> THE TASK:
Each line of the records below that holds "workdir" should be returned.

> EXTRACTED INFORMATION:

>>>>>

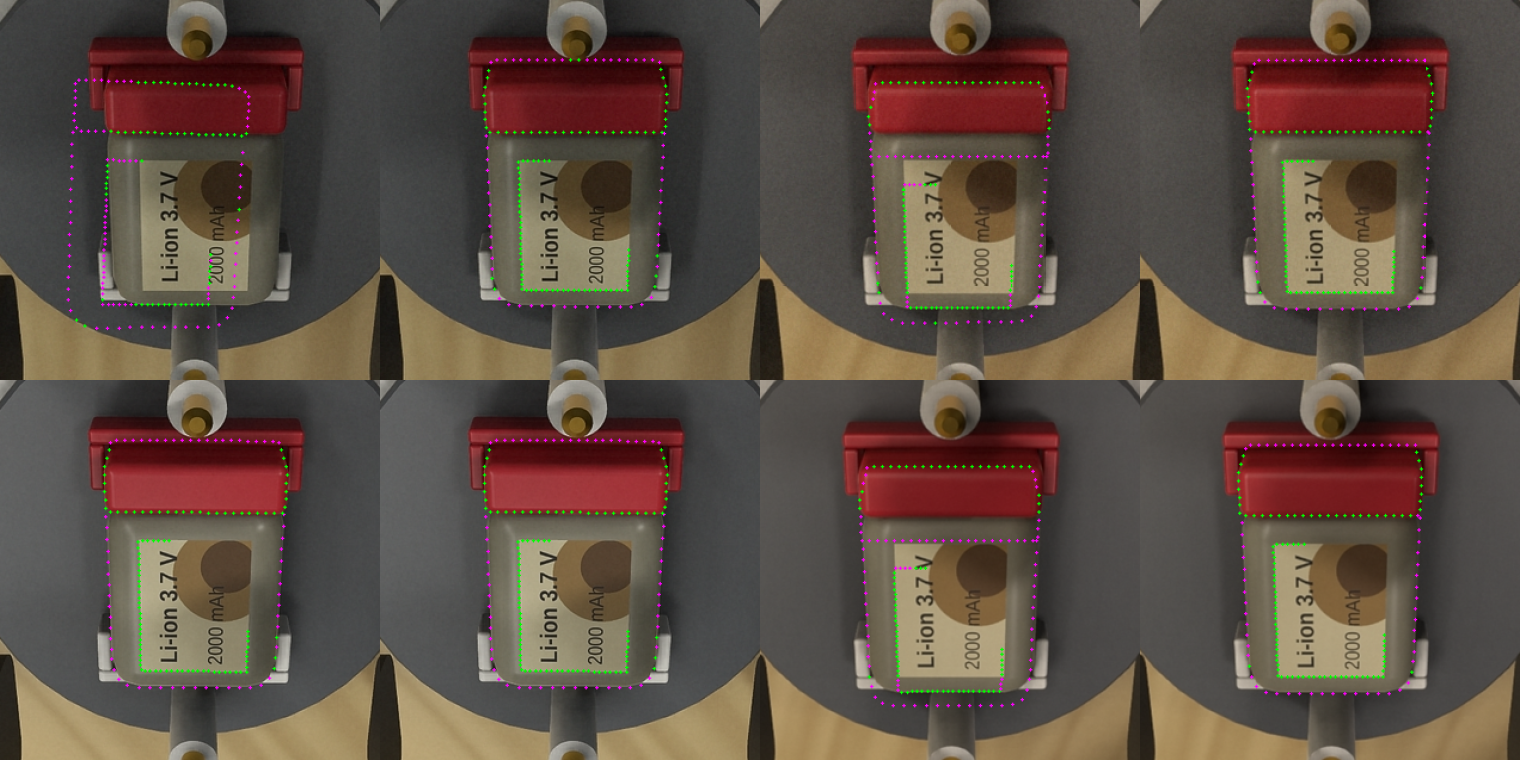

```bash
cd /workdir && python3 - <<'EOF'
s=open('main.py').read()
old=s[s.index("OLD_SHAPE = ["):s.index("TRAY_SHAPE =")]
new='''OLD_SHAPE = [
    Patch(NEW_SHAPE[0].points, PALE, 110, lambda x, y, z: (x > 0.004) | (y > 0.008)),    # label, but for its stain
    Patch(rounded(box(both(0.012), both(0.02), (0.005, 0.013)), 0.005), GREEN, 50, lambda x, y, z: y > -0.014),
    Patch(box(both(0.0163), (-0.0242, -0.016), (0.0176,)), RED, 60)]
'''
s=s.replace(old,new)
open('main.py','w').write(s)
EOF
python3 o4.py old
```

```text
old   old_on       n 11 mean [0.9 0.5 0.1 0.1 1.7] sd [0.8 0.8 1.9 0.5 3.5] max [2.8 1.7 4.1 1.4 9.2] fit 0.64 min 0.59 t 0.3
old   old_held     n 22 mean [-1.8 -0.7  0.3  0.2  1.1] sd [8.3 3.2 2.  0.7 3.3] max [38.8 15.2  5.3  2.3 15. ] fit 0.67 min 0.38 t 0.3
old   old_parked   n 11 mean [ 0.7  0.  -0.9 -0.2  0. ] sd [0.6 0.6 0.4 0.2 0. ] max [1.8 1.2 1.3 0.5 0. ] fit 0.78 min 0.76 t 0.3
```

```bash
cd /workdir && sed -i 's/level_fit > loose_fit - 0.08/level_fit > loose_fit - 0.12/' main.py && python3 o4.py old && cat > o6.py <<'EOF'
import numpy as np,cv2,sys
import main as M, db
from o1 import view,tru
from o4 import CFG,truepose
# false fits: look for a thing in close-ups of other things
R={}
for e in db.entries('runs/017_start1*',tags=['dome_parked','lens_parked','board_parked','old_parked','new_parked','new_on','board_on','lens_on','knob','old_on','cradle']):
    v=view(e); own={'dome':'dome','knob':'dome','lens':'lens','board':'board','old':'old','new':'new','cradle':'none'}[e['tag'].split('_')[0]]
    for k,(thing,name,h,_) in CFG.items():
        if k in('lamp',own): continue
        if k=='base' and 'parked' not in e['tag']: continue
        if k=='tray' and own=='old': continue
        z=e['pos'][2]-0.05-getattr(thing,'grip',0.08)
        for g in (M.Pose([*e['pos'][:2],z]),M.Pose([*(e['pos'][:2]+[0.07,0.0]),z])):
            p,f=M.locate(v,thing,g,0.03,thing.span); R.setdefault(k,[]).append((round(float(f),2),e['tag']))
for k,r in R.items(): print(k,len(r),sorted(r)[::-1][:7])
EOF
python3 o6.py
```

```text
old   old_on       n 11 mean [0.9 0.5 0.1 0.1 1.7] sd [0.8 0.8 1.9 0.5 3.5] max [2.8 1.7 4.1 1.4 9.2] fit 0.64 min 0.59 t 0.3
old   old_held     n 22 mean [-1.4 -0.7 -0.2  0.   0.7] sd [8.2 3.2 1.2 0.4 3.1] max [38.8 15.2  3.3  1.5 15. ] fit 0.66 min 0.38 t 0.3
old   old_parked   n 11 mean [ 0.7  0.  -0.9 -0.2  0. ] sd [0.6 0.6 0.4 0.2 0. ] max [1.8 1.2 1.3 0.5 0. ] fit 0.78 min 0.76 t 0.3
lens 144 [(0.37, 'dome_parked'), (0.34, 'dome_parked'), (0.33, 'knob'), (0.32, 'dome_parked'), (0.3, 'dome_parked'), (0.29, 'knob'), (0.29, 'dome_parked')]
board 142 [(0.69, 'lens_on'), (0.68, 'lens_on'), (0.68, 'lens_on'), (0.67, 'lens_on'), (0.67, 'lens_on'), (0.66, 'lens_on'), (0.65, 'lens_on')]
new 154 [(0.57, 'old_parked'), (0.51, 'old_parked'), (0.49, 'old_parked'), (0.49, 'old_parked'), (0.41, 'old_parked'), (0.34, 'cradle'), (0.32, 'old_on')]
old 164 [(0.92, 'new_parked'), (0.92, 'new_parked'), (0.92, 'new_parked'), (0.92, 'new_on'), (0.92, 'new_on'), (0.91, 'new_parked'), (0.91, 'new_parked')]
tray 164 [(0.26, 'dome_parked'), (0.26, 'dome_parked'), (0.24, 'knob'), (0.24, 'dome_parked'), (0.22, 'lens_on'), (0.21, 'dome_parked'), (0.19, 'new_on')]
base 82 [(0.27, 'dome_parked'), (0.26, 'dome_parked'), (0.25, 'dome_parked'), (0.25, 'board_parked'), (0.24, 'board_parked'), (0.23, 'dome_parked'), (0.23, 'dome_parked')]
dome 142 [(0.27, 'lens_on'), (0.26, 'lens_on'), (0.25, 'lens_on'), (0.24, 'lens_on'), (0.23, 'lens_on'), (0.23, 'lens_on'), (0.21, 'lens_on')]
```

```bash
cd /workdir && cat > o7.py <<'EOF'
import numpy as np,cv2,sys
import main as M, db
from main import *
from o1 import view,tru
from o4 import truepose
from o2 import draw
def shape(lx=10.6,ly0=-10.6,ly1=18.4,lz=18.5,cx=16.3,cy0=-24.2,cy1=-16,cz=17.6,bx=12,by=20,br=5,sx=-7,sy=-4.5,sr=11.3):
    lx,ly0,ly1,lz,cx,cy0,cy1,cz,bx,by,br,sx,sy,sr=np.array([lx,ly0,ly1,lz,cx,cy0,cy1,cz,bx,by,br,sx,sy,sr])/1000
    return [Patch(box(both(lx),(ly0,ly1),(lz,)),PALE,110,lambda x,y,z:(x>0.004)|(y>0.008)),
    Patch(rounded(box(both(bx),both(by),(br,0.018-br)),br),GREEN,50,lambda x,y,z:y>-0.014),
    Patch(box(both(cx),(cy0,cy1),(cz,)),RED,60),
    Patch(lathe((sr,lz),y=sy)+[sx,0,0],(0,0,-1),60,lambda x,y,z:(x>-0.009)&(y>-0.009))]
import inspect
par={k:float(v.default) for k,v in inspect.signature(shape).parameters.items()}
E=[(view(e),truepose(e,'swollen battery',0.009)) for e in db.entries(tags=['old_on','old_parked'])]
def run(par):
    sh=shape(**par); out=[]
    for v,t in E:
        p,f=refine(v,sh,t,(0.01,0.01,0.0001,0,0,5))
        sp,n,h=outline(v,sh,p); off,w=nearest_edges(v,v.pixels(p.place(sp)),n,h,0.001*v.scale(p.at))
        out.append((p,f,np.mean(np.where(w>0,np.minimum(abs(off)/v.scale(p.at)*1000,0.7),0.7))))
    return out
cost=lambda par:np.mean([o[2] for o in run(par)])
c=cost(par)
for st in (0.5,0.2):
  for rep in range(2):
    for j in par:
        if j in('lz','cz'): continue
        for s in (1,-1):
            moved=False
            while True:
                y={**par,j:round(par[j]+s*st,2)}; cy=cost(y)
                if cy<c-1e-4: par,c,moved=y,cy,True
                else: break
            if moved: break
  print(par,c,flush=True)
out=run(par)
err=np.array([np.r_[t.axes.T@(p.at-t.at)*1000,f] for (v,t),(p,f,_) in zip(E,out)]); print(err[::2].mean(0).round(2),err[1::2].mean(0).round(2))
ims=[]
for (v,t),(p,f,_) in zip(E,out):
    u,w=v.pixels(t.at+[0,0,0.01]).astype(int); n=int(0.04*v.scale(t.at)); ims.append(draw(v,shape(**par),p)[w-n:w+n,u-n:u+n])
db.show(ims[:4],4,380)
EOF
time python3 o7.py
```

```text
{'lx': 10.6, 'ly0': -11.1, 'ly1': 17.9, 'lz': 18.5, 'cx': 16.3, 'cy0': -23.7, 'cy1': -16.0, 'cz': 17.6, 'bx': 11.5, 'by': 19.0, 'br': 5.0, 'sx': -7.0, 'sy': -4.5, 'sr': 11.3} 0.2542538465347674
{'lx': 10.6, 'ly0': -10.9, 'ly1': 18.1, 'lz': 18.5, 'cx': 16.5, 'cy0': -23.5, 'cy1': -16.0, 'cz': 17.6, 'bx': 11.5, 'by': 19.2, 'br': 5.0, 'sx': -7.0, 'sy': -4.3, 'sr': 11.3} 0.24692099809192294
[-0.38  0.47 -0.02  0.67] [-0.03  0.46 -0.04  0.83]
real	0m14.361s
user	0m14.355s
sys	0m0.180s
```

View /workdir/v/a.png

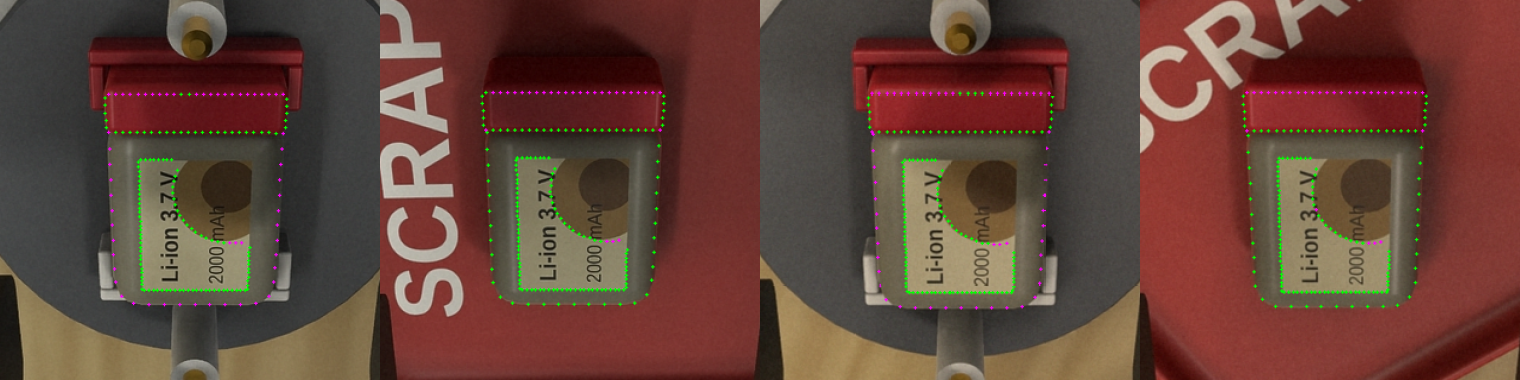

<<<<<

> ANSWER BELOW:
cd /workdir && python3 - <<'EOF'
cd /workdir && sed -i 's/level_fit > loose_fit - 0.08/level_fit > loose_fit - 0.12/' main.py && python3 o4.py old && cat > o6.py <<'EOF'
cd /workdir && cat > o7.py <<'EOF'
View /workdir/v/a.png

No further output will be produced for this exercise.